In this interview, we learn about the impact that Tijmen’s research could have on society and how interactions with industry have helped progress his research and prepare him for the end of his PhD.
Can you tell us more about your research?
Tijmen Bos (TB): Polymers are often highly complex mixtures of molecules comprising one or more distributions of chemical features. The innovation of new polymer materials is typically accompanied with an increased molecular complexity and consequently these samples require novel separation and quantification strategies. This is what we are working on with a team of five PhD students and supervisors from both academia and industry.
Crucial for the accurate interpretation of measured polymer distributions is control and knowledge of the applied analytical conditions. We often use gradient liquid chromatography (LC), and one issue we encounter is that the obtained gradient may deviate from the set gradient. This deformation of the gradient by the LC system may cause shifts in polymer retention times. Furthermore, it complicates reliable retention modeling as applied in method development for two-dimensional (2D) LC.
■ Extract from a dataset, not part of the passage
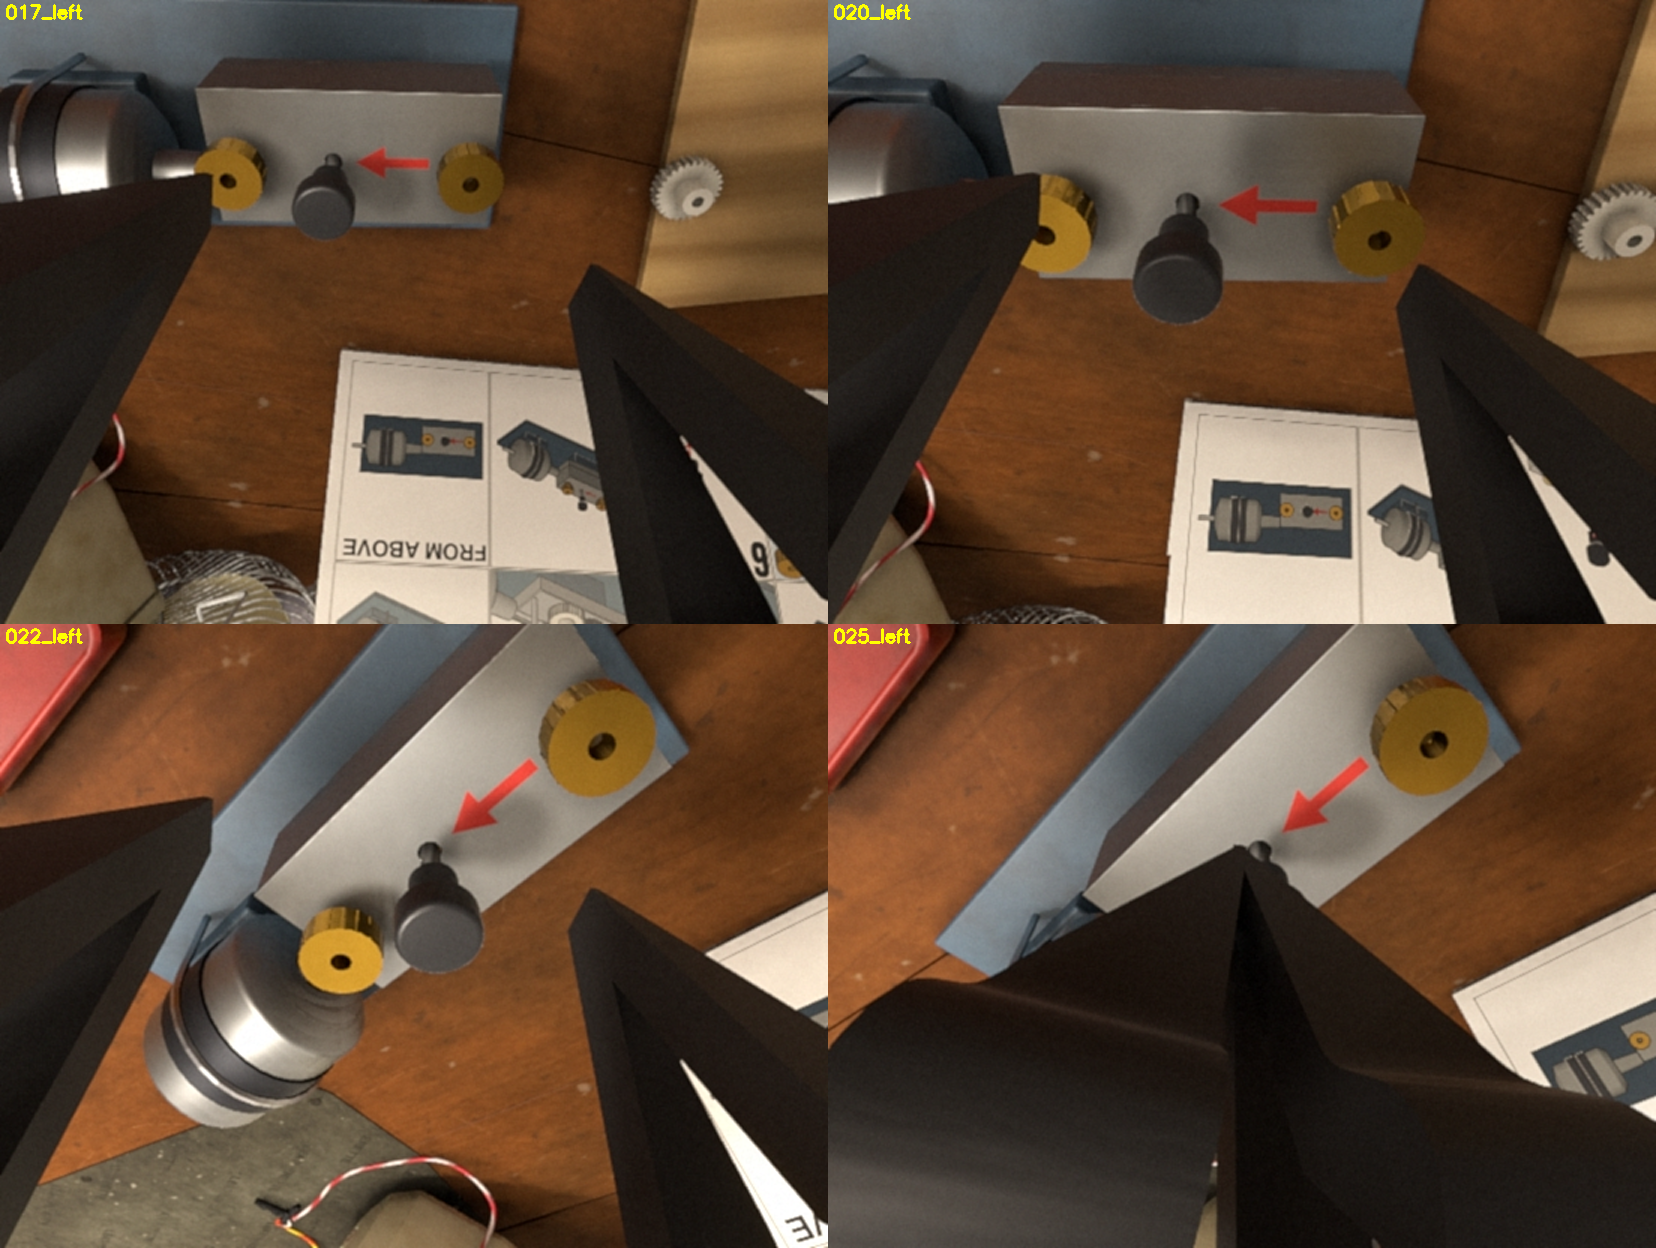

As such, there was an overlap between the goals within the UNMATCHED project and the framework of the collaboration between Dr. Bob Pirok (UvA) and Agilent on 2D-LC optimization. With the support of my colleagues Leon, Mimi and Stef, I have therefore been working on the development of our present algorithm that aids in correcting retention parameters for the effects of gradient deformation. I feel that we are moving in the right direction with this algorithm and we will continue to work on it. I am personally quite interested in automatization and chemometrics and thus it is great fun to work on such projects. Furthermore, I think that projects which contribute to our primary academic research goals, yet also benefit a number of industrial partners demonstrate the great synergy that can be achieved when academia and industry actively work together.
What are the main or most important outcomes of your research?
TB: We have successfully developed an algorithm that describes and predicts the deformation of LC gradients using mathematical models. Importantly, this enables the acquisition of retention parameters that are less instrument dependent and it allows more reliable retention modeling and better method optimization. Hopefully, this will lead to more general, automated workflows and speedup method development and future research. I will continue to work on the further improvement of the algorithm together with my colleague Leon Niezen MSc (UvA). Based on our description and correction of the gradient deformation, we are now investigating how we can translate the measured shape of a polymer distribution to its actual shape obtained by LC.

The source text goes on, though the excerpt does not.